Many people who have become clinically dead during operations or as a result of an overdose of drugs or drugs, talk about how in the dying state they "went" outside their body, flew through an endless tunnel and saw the light. The similar nature of these memories led scientists to pay serious attention to them and try to understand how they arise.

Today neurophysiologists believe that such "visits" to the other world are the product of two things - a lack of glucose and oxygen in the blood, which makes brain neurons "starve" and produce a large number of chaotic impulses, and the appearance of a large number of molecules of psychoactive and hallucinogenic hormones in the brain in response to extreme stress.

According to Martial, despite dozens of serious studies of this phenomenon, most of them were fixed on isolated cases of such experiences and did not try to check how much they were the same for all people who experienced clinical death.

Belgian neuroscientists have decided to fill this gap by studying all known cases of near-death visions that have been monitored by medical professionals in the past two decades. In total, they were able to obtain detailed data and analyze 156 such cases and highlight their common and unique features.
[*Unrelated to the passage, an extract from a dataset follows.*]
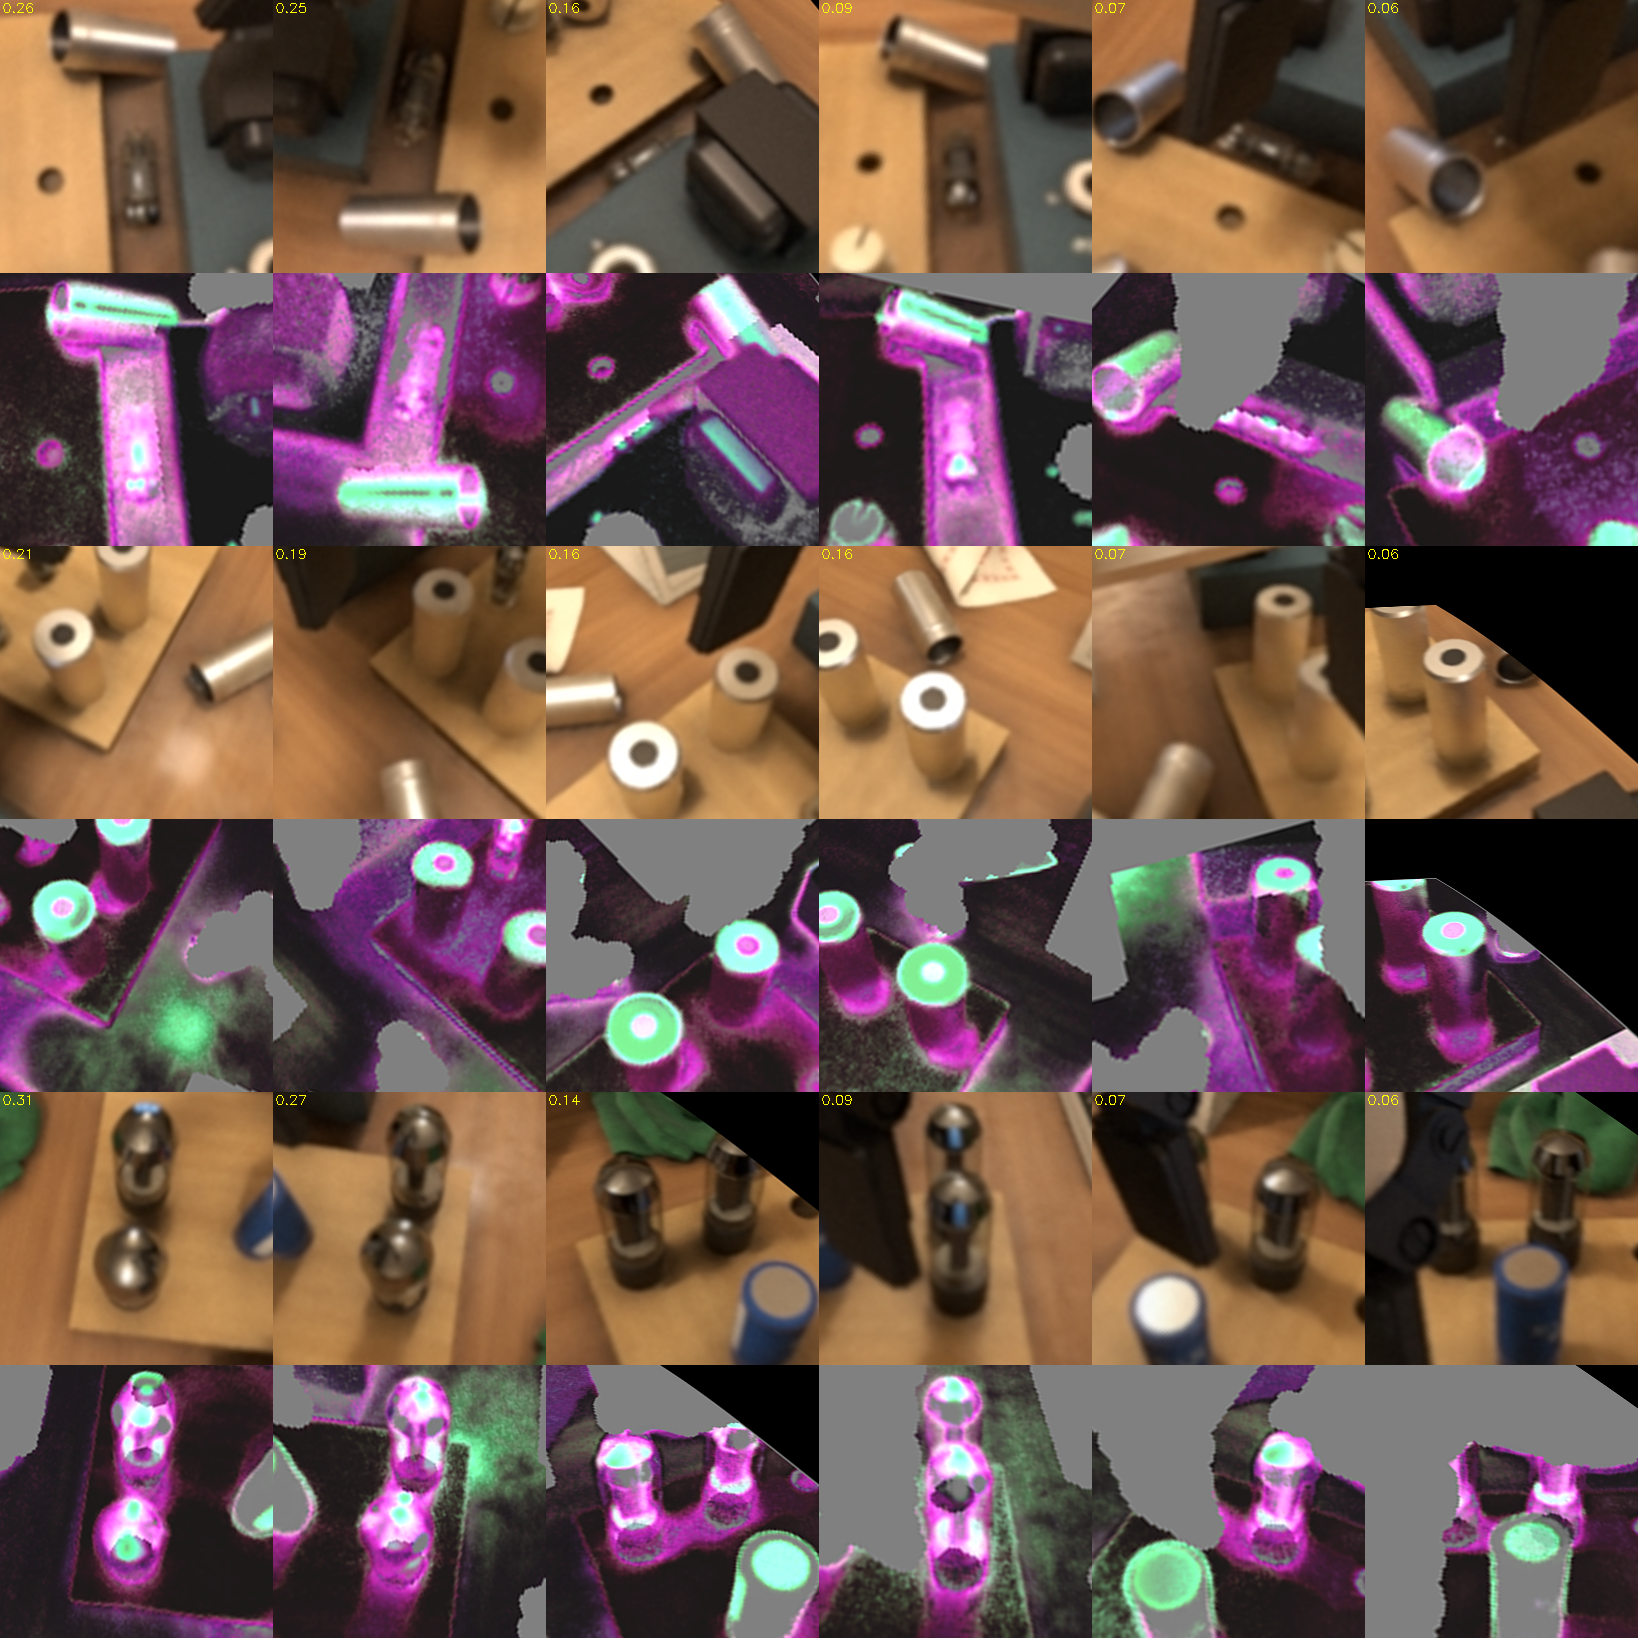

It turned out that most of these people really experience very similar sensations - about 80% of the survivors said that they moved through the tunnel and felt peace, and another 64% of the participants talked about meeting with spirits or a light source. Least of all, they talked about the fact that time sharply accelerated its run, or that they began to see the future.

On the other hand, the order in which these sensations appeared was quite different. More often than not, people first felt outside the boundaries of their bodies, then began to move through the tunnel, saw the light and felt peace, but such a "scenario" of near-death sensations was typical for only 20% of the surviving survey participants.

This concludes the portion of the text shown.